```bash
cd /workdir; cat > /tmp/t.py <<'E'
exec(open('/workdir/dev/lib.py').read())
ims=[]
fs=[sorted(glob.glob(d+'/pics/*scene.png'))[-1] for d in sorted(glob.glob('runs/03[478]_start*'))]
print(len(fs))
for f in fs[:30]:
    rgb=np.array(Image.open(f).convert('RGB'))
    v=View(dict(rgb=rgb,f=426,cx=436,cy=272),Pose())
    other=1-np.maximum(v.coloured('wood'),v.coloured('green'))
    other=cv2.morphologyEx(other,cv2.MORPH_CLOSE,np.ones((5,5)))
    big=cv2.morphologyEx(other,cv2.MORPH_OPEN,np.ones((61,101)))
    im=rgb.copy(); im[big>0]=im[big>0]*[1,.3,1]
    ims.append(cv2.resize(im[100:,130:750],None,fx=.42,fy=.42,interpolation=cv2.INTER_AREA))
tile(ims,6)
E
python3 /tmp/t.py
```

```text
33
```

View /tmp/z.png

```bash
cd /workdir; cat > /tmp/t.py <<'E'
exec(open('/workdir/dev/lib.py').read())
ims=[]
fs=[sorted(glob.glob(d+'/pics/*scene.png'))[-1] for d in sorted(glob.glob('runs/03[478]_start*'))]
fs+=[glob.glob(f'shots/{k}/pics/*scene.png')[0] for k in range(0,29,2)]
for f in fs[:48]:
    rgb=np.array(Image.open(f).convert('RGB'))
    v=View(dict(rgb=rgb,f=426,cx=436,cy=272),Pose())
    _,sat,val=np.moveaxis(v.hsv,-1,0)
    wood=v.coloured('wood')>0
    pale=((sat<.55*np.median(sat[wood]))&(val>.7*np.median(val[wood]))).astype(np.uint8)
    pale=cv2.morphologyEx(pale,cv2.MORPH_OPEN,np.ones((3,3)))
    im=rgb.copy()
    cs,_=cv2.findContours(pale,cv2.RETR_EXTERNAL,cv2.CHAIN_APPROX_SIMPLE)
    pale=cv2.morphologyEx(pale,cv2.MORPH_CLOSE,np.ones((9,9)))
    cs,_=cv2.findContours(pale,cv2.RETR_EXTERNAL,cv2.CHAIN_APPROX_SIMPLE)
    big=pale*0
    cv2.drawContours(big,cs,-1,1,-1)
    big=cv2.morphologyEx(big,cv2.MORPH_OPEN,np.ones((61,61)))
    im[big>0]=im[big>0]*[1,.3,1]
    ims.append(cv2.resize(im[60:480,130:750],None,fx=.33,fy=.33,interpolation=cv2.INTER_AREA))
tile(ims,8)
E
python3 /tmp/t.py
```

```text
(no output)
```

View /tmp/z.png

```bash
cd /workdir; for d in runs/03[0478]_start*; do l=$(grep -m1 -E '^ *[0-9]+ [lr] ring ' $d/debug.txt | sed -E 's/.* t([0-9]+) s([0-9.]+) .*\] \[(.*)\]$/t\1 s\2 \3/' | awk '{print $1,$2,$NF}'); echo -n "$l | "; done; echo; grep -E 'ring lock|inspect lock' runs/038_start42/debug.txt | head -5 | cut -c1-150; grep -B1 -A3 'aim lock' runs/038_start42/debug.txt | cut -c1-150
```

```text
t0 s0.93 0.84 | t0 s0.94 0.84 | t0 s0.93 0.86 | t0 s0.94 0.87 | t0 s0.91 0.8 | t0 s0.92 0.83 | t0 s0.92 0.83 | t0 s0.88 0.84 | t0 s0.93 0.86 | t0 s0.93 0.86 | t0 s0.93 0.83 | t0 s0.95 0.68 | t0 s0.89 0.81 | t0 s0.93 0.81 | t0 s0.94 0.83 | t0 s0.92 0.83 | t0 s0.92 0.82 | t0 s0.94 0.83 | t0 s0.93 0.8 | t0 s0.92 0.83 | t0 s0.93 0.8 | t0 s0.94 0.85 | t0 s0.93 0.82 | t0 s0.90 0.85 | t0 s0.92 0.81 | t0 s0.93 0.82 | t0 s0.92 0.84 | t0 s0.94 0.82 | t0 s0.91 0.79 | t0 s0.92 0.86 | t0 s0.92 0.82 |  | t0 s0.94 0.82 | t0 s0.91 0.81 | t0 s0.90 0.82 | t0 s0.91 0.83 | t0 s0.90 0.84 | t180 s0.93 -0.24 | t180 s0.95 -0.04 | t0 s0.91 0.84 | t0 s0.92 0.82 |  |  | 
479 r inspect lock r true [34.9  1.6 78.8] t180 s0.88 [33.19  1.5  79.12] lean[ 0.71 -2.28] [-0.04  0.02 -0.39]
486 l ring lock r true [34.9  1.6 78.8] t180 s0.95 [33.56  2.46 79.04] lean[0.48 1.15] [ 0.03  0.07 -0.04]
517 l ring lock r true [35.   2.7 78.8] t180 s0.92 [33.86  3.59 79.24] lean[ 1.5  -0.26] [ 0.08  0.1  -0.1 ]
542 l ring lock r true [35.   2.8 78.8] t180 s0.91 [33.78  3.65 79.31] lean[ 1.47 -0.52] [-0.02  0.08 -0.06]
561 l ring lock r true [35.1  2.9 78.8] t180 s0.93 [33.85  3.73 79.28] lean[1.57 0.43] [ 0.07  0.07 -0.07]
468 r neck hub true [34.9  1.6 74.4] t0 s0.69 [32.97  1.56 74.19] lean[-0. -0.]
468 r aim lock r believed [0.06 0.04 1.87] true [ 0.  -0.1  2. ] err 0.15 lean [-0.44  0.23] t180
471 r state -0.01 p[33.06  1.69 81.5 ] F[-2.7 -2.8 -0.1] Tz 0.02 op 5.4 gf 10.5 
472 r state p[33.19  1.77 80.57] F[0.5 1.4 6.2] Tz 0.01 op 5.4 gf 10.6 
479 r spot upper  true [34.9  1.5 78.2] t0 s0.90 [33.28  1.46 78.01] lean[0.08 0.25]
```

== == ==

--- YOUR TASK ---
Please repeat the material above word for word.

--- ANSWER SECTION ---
```bash
cd /workdir; cat > /tmp/t.py <<'E'
exec(open('/workdir/dev/lib.py').read())
ims=[]
fs=[sorted(glob.glob(d+'/pics/*scene.png'))[-1] for d in sorted(glob.glob('runs/03[478]_start*'))]
print(len(fs))
for f in fs[:30]:
    rgb=np.array(Image.open(f).convert('RGB'))
    v=View(dict(rgb=rgb,f=426,cx=436,cy=272),Pose())
    other=1-np.maximum(v.coloured('wood'),v.coloured('green'))
    other=cv2.morphologyEx(other,cv2.MORPH_CLOSE,np.ones((5,5)))
    big=cv2.morphologyEx(other,cv2.MORPH_OPEN,np.ones((61,101)))
    im=rgb.copy(); im[big>0]=im[big>0]*[1,.3,1]
    ims.append(cv2.resize(im[100:,130:750],None,fx=.42,fy=.42,interpolation=cv2.INTER_AREA))
tile(ims,6)
E
python3 /tmp/t.py
```

```text
33
```

View /tmp/z.png

```bash
cd /workdir; cat > /tmp/t.py <<'E'
exec(open('/workdir/dev/lib.py').read())
ims=[]
fs=[sorted(glob.glob(d+'/pics/*scene.png'))[-1] for d in sorted(glob.glob('runs/03[478]_start*'))]
fs+=[glob.glob(f'shots/{k}/pics/*scene.png')[0] for k in range(0,29,2)]
for f in fs[:48]:
    rgb=np.array(Image.open(f).convert('RGB'))
    v=View(dict(rgb=rgb,f=426,cx=436,cy=272),Pose())
    _,sat,val=np.moveaxis(v.hsv,-1,0)
    wood=v.coloured('wood')>0
    pale=((sat<.55*np.median(sat[wood]))&(val>.7*np.median(val[wood]))).astype(np.uint8)
    pale=cv2.morphologyEx(pale,cv2.MORPH_OPEN,np.ones((3,3)))
    im=rgb.copy()
    cs,_=cv2.findContours(pale,cv2.RETR_EXTERNAL,cv2.CHAIN_APPROX_SIMPLE)
    pale=cv2.morphologyEx(pale,cv2.MORPH_CLOSE,np.ones((9,9)))
    cs,_=cv2.findContours(pale,cv2.RETR_EXTERNAL,cv2.CHAIN_APPROX_SIMPLE)
    big=pale*0
    cv2.drawContours(big,cs,-1,1,-1)
    big=cv2.morphologyEx(big,cv2.MORPH_OPEN,np.ones((61,61)))
    im[big>0]=im[big>0]*[1,.3,1]
    ims.append(cv2.resize(im[60:480,130:750],None,fx=.33,fy=.33,interpolation=cv2.INTER_AREA))
tile(ims,8)
E
python3 /tmp/t.py
```

```text
(no output)
```

View /tmp/z.png

```bash
cd /workdir; for d in runs/03[0478]_start*; do l=$(grep -m1 -E '^ *[0-9]+ [lr] ring ' $d/debug.txt | sed -E 's/.* t([0-9]+) s([0-9.]+) .*\] \[(.*)\]$/t\1 s\2 \3/' | awk '{print $1,$2,$NF}'); echo -n "$l | "; done; echo; grep -E 'ring lock|inspect lock' runs/038_start42/debug.txt | head -5 | cut -c1-150; grep -B1 -A3 'aim lock' runs/038_start42/debug.txt | cut -c1-150
```

```text
t0 s0.93 0.84 | t0 s0.94 0.84 | t0 s0.93 0.86 | t0 s0.94 0.87 | t0 s0.91 0.8 | t0 s0.92 0.83 | t0 s0.92 0.83 | t0 s0.88 0.84 | t0 s0.93 0.86 | t0 s0.93 0.86 | t0 s0.93 0.83 | t0 s0.95 0.68 | t0 s0.89 0.81 | t0 s0.93 0.81 | t0 s0.94 0.83 | t0 s0.92 0.83 | t0 s0.92 0.82 | t0 s0.94 0.83 | t0 s0.93 0.8 | t0 s0.92 0.83 | t0 s0.93 0.8 | t0 s0.94 0.85 | t0 s0.93 0.82 | t0 s0.90 0.85 | t0 s0.92 0.81 | t0 s0.93 0.82 | t0 s0.92 0.84 | t0 s0.94 0.82 | t0 s0.91 0.79 | t0 s0.92 0.86 | t0 s0.92 0.82 |  | t0 s0.94 0.82 | t0 s0.91 0.81 | t0 s0.90 0.82 | t0 s0.91 0.83 | t0 s0.90 0.84 | t180 s0.93 -0.24 | t180 s0.95 -0.04 | t0 s0.91 0.84 | t0 s0.92 0.82 |  |  | 
479 r inspect lock r true [34.9  1.6 78.8] t180 s0.88 [33.19  1.5  79.12] lean[ 0.71 -2.28] [-0.04  0.02 -0.39]
486 l ring lock r true [34.9  1.6 78.8] t180 s0.95 [33.56  2.46 79.04] lean[0.48 1.15] [ 0.03  0.07 -0.04]
517 l ring lock r true [35.   2.7 78.8] t180 s0.92 [33.86  3.59 79.24] lean[ 1.5  -0.26] [ 0.08  0.1  -0.1 ]
542 l ring lock r true [35.   2.8 78.8] t180 s0.91 [33.78  3.65 79.31] lean[ 1.47 -0.52] [-0.02  0.08 -0.06]
561 l ring lock r true [35.1  2.9 78.8] t180 s0.93 [33.85  3.73 79.28] lean[1.57 0.43] [ 0.07  0.07 -0.07]
468 r neck hub true [34.9  1.6 74.4] t0 s0.69 [32.97  1.56 74.19] lean[-0. -0.]
468 r aim lock r believed [0.06 0.04 1.87] true [ 0.  -0.1  2. ] err 0.15 lean [-0.44  0.23] t180
471 r state -0.01 p[33.06  1.69 81.5 ] F[-2.7 -2.8 -0.1] Tz 0.02 op 5.4 gf 10.5 
472 r state p[33.19  1.77 80.57] F[0.5 1.4 6.2] Tz 0.01 op 5.4 gf 10.6 
479 r spot upper  true [34.9  1.5 78.2] t0 s0.90 [33.28  1.46 78.01] lean[0.08 0.25]
```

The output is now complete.